Bulletin aéronautique de PolyAir 28/10/19

Sélection de nouvelles de la semaine :

La compagnie australienne Qantas a effectué le plus long vol commercial sans escale de l’histoire dimanche dernier. D’après AIN online, le vol reliant New York à Sydney a duré 19 heures et 16 minutes et transportait un total de 45 passagers et personnels de bord ainsi que quatre pilotes. Ce vol opéré par un Boeing B787-9 fait parti du projet Sunrise lancé par Qantas pour étudier la faisabilité de vols directs entre New York et Londres et la côte Est de l’Australie. Durant toute la durée du vol, les passagers triés sur le volet ainsi que les membres d’équipage ont été soumis à des test médicaux pour évaluer l’impact des vols à très longue durée et des stratégies nouvelles an termes de service de repas et d’éclairage de la cabine ont été utilisées. On peut lire sur le site de Qantas que les 787-9 utilisés sont des appareils en cours de livraison depuis l’usine de Boeing à Seattle et dont le vol de livraison a été modifié pour les besoins du projet. Deux autres vols sont prévus avant la fin de l’année avec un vol Londres – Sydney et un autre vol New York – Sydney. Le 787-9 n’étant pas capable de transporter une charge utile suffisante sur de telles distances, si le projet venait à se concrétiser, Qantas a prévu de faire voler soit le B777-8 soit l’A350-1000 sur ces routes.
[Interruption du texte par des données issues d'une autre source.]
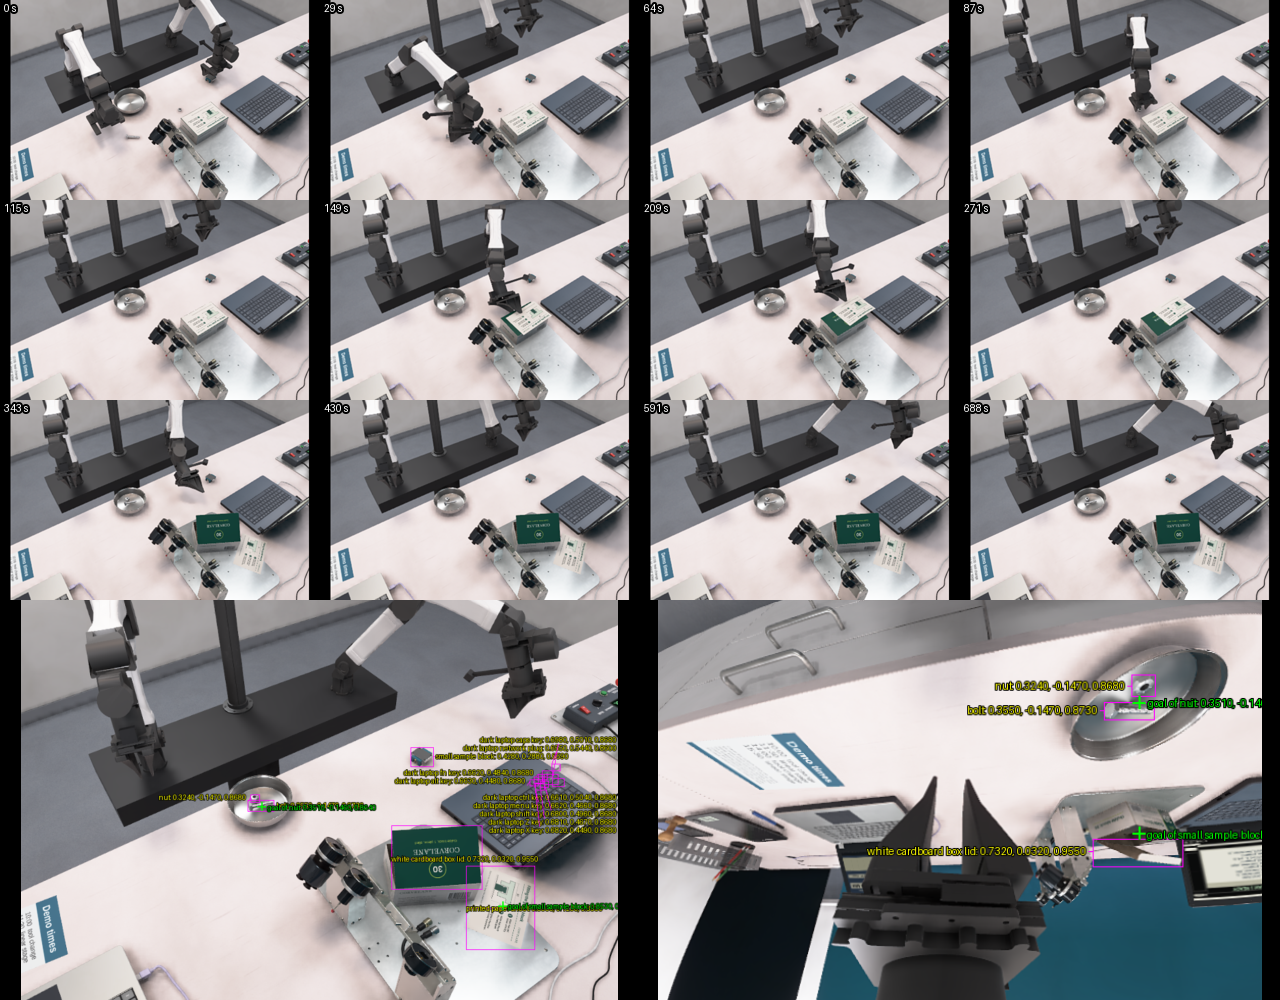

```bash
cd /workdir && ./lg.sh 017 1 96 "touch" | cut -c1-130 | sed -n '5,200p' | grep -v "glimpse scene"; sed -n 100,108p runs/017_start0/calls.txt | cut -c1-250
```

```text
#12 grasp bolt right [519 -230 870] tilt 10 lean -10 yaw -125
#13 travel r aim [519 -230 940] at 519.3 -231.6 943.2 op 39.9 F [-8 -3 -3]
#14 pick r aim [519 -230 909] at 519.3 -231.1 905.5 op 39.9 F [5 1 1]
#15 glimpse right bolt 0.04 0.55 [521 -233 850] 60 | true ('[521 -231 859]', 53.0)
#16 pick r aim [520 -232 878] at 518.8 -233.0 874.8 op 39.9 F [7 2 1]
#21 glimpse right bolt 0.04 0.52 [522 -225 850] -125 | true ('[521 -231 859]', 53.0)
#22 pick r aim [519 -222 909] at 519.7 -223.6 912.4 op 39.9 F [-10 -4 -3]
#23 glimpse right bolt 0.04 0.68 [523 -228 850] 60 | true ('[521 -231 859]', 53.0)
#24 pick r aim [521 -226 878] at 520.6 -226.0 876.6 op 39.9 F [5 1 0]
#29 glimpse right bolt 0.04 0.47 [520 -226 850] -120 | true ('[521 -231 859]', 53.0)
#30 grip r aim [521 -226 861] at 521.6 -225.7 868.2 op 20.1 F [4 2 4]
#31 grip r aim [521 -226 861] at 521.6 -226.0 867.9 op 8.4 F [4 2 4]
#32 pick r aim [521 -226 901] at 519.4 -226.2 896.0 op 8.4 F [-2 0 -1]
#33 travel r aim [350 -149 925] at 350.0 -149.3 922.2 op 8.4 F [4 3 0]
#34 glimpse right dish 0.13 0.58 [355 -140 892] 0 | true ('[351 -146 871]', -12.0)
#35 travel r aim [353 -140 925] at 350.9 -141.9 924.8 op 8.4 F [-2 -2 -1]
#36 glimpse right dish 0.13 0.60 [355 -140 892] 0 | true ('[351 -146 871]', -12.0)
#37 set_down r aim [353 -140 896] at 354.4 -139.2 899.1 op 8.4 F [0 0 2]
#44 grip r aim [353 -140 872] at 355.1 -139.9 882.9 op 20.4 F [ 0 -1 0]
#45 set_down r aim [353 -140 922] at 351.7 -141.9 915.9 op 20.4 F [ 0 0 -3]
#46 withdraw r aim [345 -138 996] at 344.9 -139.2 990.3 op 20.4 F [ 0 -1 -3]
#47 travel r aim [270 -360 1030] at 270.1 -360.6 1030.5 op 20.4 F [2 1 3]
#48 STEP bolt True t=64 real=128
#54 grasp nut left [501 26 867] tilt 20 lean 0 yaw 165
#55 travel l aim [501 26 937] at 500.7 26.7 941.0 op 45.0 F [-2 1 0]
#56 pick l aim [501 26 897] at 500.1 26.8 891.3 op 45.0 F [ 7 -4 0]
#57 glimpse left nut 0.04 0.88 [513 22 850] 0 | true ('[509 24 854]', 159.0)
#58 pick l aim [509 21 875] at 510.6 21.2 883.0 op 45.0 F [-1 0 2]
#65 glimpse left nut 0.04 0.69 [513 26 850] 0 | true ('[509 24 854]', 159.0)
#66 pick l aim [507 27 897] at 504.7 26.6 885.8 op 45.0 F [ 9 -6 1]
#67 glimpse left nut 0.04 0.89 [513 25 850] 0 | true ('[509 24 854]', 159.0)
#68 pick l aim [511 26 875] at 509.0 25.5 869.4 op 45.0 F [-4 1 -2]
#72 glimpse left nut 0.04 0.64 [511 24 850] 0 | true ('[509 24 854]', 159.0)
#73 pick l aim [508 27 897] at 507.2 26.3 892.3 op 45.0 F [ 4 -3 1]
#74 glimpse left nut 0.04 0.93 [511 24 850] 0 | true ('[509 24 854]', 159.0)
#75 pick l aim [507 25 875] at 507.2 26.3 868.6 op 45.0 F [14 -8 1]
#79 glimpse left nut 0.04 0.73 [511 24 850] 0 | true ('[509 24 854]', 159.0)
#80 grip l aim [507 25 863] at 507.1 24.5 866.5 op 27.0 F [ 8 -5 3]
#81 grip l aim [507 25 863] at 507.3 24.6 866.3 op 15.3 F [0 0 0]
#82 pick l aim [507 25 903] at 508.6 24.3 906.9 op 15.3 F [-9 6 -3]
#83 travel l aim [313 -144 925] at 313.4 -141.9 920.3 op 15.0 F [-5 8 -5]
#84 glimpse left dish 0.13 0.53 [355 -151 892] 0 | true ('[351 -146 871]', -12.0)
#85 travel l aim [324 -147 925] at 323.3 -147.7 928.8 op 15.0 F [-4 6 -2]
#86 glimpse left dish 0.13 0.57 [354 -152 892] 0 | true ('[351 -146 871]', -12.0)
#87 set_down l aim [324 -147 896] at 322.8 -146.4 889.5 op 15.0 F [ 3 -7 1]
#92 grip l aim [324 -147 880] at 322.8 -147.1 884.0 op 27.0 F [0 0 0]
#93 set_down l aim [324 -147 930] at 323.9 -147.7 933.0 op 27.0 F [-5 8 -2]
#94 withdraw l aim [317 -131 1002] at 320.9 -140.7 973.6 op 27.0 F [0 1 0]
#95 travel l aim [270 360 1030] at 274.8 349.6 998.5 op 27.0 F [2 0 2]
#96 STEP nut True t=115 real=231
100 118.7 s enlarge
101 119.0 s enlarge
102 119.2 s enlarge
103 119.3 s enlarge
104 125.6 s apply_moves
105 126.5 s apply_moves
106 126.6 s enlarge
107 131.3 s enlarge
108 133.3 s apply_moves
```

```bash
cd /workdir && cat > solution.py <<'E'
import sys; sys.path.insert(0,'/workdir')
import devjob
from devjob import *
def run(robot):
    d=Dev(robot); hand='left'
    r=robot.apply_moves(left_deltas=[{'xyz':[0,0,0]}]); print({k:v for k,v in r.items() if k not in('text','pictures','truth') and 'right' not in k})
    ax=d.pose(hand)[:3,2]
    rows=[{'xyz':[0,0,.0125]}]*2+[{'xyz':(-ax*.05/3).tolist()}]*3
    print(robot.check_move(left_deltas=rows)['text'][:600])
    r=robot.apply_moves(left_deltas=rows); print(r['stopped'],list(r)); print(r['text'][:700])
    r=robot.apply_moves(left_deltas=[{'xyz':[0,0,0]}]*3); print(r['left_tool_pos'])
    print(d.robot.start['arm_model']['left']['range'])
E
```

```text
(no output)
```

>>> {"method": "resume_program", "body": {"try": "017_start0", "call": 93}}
Qantas 787-9. © airlineratings.com

Le salon NBAA-BACE (National Business Aviation Association – Business Aviation Convention & Exhibition) qui s’est tenu à Las Vegas cette semaine est un événement phare dans l’aviation d’affaire et est l’occasion pour les constructeurs d’annoncer le lancement de nouveaux projets. C’est donc l’événement qu’a choisi Gulfstream pour lancer son G700, pensé comme un concurrent direct au Bombardier G7500 sur le secteur des grands avions d’affaire à long rayon d’action et haute performance. D’après Air & Cosmos, Gulfstream prévoit un rayon d’action de 7 500nm à Mach 0.85 et 6 400nm à  Mach 0.90 avec la cabine la plus spacieuse sur le marché. L’avion sera motorisé par deux Rolls-Royce Pearl 700. Les premières livraisons sont prévues pour 2022.

G700. ©Gulfstream

Malgré la taxe de 10% qui a été imposée par Washington sur les produits Airbus, la compagnie américaine à bas coût Spirit a choisi les avions de la famille A320neo pour développer sa flotte. Bloomberg a relayé mercredi un communiqué de Spirit indiquant qu’un protocole d’accord avait été signé pour l’achat de 100 avions de la famille A320neo incluent des A319neo, des A320neo et des A321neo avec une option pour 50 avions supplémentaires. Selon le prix catalogue d’airbus, cette commande serait évaluée à environ 11 milliards de dollars américains. La livraison devrait être complétée en 2021 et vient soutenir la croissance de la compagnie qui opère déjà 138 A320. La commande ne contient pas d’A220 comme aurait pu le présager la position de la compagnie floridienne défendant Bombardier lors de la plainte antidumping effectué par Boeing. De plus l’A220 possède des capacités opérationnelles similaires à L’A319neo en étant plus moderne et efficient. Comme on peut le lire sur l’article paru sur lapresse.ca, le choix de Spirit réside sûrement dans la réduction des coûts lié à l’exploitation d’une flotte uniquement composée d’avions de la famille A320.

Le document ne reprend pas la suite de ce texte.